Should I move out?
Hello everyone,
I hope everyone is doing good and having a good day. I am a 25-year-old male who is still living at home with mom and dad. I am at the point in my life that I am starting to become mentally depressed over this due to my self-evaluation. I’ve read articles explaining how any young adult who is still living at home after the age of 23 is considered to be a low life or someone who is a failure.

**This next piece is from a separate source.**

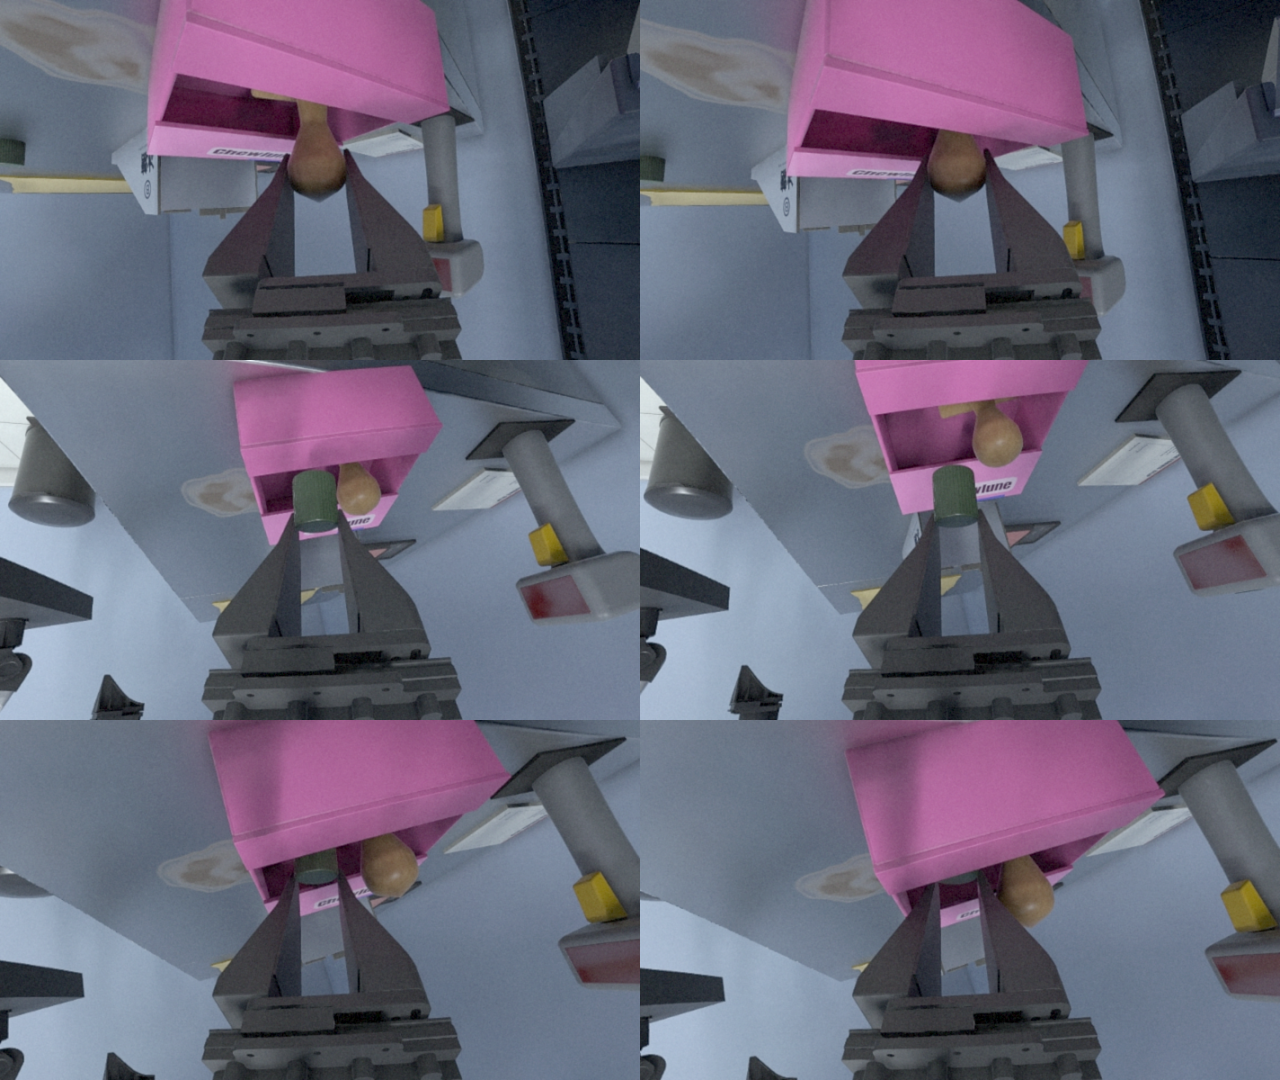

Let me explain a little about myself. Ever since I was eighteen years old I have been working full-time jobs and part-time jobs. During my high school times I never once thought about my future or college. I never even considered what I even wanted to do. I just worked, to be honest. Then we as a family moved to Georgia since my father’s parents who are my Grandparents became sick. I was twenty-one years old when we moved to Georgia. During this time I went to a technical school to attain my fire certifications to get on with a fire department. After school, I landed a job at a fire department at the age of twenty-one since the school was only one semester. During the job, I was sent to EMT school to attain that and after attaining my EMT I was working as a Firefighter/EMT. While running emergency calls I realized how much I enjoyed the medical field and taking care of patients. This led me to want to pursue a degree in nursing. I was twenty-two years old and when I turned twenty-three I ended up getting fired from the job due to conflicting interest with the job and my pursuit with nursing. I was upset with this because I was attending nursing school part-time while working full-time and they fired me just because they say me planning on leaving after attaining my nursing. After this, I had a vehicle that was paid off but ended up totaling it due to weather conditions and my lack of maturity. I regret this completely but there is nothing I can do. When it ended up getting totaled and I achieved the money back I used it to pay off my student loans. The crappy part is I did not end up attaining my nursing degree because recently my parents are planning on moving to Pennsylvania. I was twenty-four now working full-time for an ambulance company making 13.50 an hour. Two months before I turn 25 I landed a seat in a paramedic course. Now I am in paramedic school as a stepping stone to get back on with a good fire department and eventually use it to get my nursing. I am now working in a low-income fire department while going through the process of getting on with a better one right now and working my part-time ambulance job.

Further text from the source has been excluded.